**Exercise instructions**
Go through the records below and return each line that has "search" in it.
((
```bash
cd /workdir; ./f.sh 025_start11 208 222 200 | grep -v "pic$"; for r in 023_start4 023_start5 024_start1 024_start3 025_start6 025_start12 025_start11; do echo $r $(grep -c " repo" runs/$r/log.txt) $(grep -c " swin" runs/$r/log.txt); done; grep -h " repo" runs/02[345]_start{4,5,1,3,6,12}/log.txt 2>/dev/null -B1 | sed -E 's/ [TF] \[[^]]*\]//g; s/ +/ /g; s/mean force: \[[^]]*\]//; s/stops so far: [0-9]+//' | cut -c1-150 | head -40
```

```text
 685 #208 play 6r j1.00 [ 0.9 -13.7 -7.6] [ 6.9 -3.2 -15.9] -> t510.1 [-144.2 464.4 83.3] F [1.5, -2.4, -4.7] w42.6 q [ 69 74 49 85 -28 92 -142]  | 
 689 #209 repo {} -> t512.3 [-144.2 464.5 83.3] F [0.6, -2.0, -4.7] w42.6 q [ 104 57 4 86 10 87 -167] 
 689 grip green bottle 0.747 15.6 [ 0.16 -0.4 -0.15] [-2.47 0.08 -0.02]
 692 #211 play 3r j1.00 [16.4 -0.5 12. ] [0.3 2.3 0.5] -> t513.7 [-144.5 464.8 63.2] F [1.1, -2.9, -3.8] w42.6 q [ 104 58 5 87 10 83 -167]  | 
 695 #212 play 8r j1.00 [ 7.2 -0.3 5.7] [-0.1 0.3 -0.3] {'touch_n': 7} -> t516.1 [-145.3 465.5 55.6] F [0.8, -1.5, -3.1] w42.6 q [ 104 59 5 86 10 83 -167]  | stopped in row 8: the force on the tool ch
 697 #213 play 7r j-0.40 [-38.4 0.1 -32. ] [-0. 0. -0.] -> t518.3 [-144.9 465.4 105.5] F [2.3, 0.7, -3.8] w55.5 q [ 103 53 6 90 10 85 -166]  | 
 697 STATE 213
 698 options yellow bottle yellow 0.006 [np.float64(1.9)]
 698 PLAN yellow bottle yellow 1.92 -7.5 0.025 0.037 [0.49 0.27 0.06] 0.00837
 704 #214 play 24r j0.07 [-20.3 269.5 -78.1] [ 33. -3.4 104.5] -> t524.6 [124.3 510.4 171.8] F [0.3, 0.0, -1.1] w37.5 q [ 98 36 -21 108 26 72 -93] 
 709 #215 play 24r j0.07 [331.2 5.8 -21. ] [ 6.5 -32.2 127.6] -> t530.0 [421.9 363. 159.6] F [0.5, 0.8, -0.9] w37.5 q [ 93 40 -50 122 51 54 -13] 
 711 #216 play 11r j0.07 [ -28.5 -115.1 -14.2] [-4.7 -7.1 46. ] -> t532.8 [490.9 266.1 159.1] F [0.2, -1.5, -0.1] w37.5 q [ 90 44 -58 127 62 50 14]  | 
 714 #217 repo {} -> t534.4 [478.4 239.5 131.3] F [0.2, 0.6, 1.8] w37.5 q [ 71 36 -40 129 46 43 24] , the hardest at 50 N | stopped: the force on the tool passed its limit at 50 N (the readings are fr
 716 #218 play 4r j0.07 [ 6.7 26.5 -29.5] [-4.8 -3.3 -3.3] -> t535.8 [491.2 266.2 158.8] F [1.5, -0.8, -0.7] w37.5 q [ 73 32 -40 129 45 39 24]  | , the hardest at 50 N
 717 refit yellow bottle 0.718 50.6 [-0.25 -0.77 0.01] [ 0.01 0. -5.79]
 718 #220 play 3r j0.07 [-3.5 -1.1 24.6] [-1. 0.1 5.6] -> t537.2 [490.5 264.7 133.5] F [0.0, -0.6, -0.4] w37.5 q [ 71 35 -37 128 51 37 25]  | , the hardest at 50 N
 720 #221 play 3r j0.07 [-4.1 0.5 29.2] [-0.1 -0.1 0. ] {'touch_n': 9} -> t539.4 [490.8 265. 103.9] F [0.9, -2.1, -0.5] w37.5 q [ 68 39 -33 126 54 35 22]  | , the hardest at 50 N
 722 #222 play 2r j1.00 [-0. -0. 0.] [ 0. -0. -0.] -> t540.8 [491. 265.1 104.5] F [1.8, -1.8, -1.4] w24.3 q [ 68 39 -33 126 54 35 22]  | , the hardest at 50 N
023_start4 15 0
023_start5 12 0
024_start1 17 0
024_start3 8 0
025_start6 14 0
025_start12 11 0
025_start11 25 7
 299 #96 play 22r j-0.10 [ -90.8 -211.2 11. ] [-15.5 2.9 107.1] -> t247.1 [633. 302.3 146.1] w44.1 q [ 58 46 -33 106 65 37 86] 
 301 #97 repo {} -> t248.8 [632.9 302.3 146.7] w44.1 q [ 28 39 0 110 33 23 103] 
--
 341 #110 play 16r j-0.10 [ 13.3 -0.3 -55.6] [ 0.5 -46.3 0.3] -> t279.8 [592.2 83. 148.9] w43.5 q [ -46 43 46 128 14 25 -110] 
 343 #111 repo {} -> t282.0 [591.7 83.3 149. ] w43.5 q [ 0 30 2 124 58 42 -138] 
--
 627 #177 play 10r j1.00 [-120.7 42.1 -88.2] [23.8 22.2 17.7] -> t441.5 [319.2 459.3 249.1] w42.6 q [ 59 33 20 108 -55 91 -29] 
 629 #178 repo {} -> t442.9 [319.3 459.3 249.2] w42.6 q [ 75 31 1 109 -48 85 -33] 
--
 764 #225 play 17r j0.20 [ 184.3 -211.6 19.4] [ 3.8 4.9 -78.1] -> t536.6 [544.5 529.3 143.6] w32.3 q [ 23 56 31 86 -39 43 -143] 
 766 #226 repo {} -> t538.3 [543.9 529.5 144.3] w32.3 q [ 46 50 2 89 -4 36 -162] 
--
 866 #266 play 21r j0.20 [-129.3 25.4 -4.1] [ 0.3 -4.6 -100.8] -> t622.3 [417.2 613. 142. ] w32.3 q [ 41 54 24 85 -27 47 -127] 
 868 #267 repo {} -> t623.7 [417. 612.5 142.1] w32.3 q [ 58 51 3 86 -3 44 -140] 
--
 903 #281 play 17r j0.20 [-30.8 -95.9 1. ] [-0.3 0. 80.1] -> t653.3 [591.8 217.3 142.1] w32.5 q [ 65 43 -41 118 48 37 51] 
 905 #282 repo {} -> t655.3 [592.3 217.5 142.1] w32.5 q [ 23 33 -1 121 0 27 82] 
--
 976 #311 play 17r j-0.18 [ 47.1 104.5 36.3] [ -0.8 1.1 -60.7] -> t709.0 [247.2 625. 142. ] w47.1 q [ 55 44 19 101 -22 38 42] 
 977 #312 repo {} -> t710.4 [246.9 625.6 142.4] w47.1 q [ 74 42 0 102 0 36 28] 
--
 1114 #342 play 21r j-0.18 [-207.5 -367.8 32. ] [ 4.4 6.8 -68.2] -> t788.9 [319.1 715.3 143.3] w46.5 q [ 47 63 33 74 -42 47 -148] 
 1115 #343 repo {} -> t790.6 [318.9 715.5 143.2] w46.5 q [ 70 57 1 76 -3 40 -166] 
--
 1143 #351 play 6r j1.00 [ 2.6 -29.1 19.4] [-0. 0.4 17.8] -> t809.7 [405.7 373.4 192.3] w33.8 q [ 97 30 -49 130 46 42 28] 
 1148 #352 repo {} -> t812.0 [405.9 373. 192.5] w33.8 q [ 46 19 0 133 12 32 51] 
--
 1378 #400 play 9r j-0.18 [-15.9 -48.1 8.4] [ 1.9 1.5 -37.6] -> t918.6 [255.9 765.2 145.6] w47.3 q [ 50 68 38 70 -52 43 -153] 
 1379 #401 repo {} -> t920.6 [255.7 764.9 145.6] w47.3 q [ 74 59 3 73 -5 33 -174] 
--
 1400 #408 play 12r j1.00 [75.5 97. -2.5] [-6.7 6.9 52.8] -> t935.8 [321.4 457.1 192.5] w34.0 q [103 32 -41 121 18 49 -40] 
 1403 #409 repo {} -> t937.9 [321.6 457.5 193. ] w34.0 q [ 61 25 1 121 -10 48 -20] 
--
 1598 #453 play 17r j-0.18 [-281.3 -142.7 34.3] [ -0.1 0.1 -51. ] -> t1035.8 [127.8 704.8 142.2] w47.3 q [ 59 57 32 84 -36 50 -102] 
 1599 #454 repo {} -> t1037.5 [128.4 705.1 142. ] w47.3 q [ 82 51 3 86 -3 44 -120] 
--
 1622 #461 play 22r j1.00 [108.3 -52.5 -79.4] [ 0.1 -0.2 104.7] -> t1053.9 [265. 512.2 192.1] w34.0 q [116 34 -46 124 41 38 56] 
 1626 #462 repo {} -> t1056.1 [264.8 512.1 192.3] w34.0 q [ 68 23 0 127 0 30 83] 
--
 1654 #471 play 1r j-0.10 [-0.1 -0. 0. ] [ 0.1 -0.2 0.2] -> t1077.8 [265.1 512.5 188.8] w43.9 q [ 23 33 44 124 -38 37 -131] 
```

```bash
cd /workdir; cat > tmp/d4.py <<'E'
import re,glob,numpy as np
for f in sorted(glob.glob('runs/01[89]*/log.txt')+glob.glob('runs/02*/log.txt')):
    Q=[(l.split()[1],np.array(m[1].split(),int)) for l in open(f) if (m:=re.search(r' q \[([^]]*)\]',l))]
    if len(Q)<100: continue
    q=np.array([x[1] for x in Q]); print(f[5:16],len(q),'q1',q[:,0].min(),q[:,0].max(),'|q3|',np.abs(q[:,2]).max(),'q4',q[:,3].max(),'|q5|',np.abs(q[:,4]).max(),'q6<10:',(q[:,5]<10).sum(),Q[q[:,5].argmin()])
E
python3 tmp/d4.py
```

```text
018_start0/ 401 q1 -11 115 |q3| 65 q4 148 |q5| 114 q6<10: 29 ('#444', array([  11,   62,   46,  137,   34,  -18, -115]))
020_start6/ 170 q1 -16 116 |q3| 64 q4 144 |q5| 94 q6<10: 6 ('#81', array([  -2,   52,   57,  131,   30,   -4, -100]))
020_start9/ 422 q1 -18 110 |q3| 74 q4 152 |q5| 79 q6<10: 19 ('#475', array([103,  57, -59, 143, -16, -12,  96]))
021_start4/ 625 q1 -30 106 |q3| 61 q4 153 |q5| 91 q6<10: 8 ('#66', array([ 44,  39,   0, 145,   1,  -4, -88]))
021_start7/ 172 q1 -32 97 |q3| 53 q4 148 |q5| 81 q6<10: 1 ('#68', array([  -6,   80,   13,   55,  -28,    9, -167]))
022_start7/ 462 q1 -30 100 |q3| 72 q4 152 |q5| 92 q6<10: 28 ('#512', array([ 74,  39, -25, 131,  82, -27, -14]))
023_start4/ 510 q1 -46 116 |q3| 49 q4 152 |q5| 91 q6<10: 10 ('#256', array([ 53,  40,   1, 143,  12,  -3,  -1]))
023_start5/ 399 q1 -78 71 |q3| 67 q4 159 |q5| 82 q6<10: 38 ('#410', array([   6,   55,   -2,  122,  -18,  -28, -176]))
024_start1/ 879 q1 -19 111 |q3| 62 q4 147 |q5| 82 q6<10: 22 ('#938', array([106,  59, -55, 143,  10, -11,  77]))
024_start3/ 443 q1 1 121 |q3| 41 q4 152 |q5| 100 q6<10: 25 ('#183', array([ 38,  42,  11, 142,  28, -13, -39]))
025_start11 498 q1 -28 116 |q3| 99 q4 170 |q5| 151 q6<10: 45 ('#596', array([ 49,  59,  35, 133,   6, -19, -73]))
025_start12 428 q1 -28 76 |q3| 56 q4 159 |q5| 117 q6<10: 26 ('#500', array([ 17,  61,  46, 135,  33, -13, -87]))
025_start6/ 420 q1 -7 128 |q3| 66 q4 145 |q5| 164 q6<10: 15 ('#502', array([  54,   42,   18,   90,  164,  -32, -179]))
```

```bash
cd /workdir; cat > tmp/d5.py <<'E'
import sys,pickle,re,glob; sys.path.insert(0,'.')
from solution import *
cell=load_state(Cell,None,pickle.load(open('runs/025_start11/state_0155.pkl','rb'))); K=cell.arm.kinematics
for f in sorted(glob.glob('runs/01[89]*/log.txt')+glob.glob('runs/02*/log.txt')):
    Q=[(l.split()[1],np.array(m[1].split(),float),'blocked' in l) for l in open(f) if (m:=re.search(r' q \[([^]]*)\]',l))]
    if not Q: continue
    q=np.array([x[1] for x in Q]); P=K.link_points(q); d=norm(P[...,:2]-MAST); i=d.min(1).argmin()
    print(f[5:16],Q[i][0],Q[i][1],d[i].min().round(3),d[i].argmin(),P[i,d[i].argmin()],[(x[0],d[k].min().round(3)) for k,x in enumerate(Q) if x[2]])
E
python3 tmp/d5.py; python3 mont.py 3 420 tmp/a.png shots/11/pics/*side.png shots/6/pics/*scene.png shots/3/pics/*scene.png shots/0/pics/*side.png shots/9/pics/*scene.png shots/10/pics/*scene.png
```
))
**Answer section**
    Q=[(l.split()[1],np.array(m[1].split(),int)) for l in open(f) if (m:=re.search(r' q \[([^]]*)\]',l))]
    Q=[(l.split()[1],np.array(m[1].split(),float),'blocked' in l) for l in open(f) if (m:=re.search(r' q \[([^]]*)\]',l))]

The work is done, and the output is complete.